The term c-number (classical number) is an old nomenclature introduced by Paul Dirac which refers to real and complex numbers. It is used to distinguish from operators (q-numbers or quantum numbers) in quantum mechanics.
Although c-numbers are commuting, the term anti-commuting c-number is also used to refer to a type of anti-commuting numbers that are mathematically described by Grassmann numbers.

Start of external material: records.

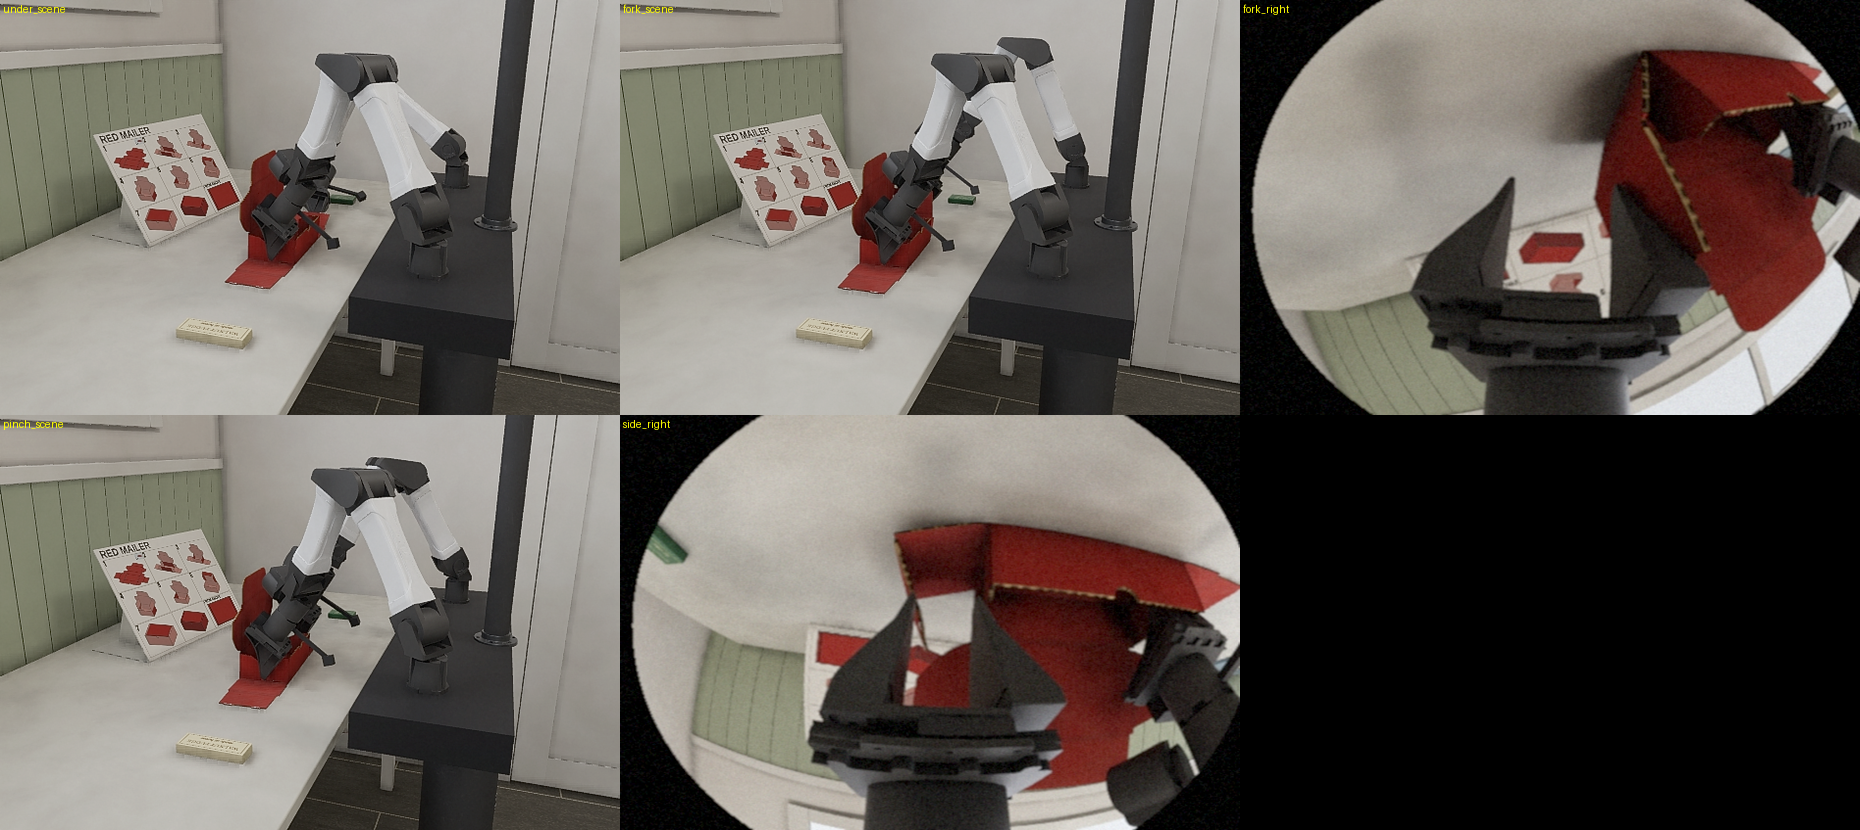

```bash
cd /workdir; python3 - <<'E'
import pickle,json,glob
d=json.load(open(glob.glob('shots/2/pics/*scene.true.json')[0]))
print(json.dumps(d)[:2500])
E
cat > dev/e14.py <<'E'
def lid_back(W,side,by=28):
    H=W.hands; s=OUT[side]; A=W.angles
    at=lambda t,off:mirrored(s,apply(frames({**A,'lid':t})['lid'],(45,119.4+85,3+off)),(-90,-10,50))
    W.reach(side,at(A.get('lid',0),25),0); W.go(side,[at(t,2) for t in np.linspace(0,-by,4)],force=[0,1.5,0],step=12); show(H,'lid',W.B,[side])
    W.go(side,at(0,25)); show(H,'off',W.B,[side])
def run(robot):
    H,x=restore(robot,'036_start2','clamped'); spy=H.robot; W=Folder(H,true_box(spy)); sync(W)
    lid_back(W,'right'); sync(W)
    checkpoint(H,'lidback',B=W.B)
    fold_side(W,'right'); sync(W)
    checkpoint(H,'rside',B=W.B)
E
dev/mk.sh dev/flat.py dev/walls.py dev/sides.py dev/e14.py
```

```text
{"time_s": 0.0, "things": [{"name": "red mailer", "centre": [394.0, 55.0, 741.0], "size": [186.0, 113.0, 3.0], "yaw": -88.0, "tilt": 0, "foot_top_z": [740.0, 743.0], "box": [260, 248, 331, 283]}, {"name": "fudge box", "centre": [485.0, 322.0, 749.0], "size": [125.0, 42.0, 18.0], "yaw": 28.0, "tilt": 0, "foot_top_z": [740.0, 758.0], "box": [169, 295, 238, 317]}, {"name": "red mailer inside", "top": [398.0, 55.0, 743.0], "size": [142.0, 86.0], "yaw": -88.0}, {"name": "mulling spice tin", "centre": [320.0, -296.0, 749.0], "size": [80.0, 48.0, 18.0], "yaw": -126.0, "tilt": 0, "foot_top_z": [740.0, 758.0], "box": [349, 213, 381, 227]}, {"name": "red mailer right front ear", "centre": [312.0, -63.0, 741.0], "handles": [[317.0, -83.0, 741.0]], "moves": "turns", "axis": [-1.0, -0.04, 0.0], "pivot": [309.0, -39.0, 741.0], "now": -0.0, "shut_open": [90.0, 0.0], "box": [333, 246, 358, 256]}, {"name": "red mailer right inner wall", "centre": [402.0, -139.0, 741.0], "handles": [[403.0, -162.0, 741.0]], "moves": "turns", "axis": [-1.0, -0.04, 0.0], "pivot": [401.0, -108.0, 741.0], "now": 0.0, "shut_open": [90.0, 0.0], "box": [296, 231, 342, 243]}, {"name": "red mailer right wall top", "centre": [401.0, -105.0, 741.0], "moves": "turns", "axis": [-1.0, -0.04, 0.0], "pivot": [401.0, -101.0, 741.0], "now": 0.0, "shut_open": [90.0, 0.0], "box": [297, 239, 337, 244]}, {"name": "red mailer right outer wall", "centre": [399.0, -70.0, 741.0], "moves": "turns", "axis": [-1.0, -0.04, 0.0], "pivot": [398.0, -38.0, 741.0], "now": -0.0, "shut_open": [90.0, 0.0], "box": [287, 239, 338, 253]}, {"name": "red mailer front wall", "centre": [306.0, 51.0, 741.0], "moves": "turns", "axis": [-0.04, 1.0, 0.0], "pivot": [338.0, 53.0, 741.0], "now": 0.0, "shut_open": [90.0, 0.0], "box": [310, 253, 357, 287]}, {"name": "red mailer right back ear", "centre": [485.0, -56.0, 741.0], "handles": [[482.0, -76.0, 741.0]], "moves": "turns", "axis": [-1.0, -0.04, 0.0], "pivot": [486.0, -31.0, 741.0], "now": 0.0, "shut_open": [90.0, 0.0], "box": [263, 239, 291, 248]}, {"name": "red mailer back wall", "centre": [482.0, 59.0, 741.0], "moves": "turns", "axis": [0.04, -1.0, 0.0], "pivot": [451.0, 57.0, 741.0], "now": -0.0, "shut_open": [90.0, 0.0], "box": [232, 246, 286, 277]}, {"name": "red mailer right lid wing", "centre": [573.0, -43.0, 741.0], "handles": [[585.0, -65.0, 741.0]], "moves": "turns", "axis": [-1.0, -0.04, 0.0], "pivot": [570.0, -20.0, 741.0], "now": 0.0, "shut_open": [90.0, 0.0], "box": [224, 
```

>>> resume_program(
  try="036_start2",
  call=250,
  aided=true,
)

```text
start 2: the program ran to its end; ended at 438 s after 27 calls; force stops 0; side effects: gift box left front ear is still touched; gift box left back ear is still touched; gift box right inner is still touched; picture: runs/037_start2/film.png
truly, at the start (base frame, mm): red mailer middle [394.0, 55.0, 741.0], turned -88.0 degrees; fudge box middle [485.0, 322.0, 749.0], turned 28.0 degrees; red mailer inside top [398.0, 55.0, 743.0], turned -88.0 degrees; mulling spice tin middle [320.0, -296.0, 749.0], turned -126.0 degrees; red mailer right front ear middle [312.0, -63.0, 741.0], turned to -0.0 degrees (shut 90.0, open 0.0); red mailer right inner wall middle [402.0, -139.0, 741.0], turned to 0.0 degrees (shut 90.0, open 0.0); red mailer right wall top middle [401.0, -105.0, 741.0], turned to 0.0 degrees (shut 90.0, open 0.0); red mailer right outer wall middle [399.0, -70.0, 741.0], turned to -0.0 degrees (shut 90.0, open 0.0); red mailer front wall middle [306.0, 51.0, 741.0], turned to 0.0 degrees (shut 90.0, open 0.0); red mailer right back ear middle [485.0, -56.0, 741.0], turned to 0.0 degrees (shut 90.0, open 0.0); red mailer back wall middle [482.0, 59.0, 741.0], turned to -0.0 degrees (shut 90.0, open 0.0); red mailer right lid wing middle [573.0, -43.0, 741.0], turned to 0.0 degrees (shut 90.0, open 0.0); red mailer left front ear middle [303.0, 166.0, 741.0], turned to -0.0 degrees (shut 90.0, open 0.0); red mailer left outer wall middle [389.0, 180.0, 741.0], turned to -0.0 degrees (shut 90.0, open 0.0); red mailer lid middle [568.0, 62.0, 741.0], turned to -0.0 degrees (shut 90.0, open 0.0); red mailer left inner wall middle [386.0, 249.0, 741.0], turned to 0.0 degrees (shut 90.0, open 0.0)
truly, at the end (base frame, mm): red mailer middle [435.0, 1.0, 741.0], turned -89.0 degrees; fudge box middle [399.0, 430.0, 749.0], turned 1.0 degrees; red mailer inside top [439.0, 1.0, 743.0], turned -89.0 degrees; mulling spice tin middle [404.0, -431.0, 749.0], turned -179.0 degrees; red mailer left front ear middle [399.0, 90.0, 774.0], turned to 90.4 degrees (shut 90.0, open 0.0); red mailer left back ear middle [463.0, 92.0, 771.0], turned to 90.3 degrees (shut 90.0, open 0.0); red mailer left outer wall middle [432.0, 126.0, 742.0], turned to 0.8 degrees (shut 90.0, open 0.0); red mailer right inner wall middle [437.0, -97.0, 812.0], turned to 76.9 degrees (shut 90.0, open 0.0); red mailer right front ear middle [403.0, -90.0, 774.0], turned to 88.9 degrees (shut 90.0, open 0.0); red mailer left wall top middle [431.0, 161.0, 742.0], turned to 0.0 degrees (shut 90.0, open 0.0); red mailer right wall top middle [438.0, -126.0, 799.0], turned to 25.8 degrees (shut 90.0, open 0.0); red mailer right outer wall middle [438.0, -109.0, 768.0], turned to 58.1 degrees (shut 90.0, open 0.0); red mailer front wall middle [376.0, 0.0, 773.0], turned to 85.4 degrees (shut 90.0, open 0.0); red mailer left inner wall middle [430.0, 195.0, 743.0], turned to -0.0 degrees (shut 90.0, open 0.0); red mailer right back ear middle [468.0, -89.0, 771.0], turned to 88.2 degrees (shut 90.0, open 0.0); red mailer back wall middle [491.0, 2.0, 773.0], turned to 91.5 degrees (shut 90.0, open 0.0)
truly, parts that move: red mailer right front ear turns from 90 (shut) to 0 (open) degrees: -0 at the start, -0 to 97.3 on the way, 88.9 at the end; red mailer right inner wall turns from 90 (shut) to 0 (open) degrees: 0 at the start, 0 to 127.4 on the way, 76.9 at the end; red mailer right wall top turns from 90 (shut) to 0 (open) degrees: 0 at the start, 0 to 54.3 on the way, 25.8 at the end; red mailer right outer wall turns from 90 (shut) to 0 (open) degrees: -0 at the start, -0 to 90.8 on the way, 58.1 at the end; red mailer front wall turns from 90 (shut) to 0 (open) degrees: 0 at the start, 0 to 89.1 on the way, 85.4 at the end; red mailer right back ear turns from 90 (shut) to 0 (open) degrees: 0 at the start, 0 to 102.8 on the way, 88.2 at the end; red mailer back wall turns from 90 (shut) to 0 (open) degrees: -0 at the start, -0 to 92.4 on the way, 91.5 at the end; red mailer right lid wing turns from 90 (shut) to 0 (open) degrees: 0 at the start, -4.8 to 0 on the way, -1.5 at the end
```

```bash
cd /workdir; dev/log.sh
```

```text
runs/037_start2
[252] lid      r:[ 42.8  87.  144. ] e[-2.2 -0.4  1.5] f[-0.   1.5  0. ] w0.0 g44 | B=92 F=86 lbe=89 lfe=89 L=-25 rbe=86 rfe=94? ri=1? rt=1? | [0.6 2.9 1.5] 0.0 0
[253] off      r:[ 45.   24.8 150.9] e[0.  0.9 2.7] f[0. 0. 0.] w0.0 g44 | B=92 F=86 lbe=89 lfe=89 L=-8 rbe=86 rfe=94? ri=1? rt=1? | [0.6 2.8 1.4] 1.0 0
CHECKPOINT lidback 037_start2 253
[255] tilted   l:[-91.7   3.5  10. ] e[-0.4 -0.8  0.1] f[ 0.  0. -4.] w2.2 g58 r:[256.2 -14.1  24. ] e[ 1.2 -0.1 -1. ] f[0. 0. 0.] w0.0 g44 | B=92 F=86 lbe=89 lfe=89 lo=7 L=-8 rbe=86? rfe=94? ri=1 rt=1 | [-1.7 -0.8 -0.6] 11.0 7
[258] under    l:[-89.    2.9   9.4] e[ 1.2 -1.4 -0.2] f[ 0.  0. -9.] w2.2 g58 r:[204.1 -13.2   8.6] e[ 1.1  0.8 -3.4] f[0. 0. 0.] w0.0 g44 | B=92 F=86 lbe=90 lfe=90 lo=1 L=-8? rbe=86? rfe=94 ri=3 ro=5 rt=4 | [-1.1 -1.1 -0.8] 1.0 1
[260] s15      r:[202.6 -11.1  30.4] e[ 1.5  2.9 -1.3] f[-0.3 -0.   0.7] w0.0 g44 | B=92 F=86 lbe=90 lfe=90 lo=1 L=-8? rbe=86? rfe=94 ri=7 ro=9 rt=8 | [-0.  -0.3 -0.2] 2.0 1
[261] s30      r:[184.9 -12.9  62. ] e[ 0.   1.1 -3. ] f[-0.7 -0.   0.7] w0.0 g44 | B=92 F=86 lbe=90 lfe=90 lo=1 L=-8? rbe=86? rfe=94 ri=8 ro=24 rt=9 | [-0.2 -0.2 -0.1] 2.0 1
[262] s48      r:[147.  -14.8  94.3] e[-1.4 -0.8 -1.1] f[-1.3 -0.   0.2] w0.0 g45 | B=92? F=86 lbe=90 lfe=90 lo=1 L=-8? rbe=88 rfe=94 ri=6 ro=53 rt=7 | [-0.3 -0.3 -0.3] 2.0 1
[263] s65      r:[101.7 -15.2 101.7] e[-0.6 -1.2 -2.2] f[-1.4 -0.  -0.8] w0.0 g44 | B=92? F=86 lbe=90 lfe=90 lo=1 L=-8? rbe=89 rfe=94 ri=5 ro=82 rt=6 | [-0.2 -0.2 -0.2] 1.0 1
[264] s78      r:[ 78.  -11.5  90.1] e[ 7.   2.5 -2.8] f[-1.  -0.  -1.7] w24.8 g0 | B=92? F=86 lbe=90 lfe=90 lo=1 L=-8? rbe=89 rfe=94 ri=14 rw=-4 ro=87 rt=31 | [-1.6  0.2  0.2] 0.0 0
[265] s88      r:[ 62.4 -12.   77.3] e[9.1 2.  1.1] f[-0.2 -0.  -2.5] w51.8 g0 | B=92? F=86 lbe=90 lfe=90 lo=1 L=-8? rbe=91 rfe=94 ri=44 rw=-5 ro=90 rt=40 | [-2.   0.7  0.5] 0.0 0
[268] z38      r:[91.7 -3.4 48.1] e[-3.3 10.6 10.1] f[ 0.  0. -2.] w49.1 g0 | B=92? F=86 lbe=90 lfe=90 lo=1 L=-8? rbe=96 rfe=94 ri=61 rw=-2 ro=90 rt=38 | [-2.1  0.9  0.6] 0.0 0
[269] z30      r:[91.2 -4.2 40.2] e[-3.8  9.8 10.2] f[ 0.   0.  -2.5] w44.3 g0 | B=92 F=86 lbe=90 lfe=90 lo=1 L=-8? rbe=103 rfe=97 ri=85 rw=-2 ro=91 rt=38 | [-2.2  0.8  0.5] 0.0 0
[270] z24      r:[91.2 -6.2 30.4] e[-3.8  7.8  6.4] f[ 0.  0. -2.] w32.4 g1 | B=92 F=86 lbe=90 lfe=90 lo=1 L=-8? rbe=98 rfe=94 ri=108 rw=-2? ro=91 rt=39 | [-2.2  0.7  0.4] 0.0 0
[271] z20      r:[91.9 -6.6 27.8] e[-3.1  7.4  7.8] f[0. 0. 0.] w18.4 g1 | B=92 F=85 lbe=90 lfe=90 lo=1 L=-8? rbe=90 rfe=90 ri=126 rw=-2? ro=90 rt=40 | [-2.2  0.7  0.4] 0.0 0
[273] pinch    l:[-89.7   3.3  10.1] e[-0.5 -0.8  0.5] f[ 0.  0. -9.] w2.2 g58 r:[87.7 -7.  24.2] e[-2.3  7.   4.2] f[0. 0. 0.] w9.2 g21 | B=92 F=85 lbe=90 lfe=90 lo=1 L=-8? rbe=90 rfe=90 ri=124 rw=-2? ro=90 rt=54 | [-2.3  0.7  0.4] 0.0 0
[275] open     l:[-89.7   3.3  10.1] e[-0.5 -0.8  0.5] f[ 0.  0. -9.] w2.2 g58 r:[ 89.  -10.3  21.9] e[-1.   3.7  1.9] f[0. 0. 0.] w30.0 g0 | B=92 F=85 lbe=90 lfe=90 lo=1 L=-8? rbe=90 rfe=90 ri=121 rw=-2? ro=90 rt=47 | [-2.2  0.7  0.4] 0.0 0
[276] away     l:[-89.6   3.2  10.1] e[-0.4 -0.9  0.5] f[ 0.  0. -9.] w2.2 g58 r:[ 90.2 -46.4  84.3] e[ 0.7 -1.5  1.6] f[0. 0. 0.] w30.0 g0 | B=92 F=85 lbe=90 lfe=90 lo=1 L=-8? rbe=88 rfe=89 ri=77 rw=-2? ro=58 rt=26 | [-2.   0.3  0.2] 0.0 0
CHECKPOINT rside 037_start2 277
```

The term is also used to refer solely to "commuting numbers" in at least one major textbook.[1]
In the early days of quantum mechanics when the idea that observables are represented by noncommuting operators was still new and strange, some people spoke of quantum observables as "quantities whose values are q-numbers" — the notion of "q-number" being meant to suggest noncommutativity — as opposed to "quantities whose values are c-numbers," i.e., ordinary complex-valued quantities whose algebra is commutative. One still finds the terms q-number (rarely) and c-number (more frequently) in the physics literature; in particular, to say that an operator is a c-number is to say that it is a scalar multiple of the identity. (E.g., "The commutator of A and B is just a c-number.")
— G. B. Folland, Quantum Field Theory: A Tourist Guide for Mathematicians (2008)
References
- ↑ Nakahara, M (2003). Geometry, Topology, and Physics. p. 40. ISBN 0-7503-0606-8.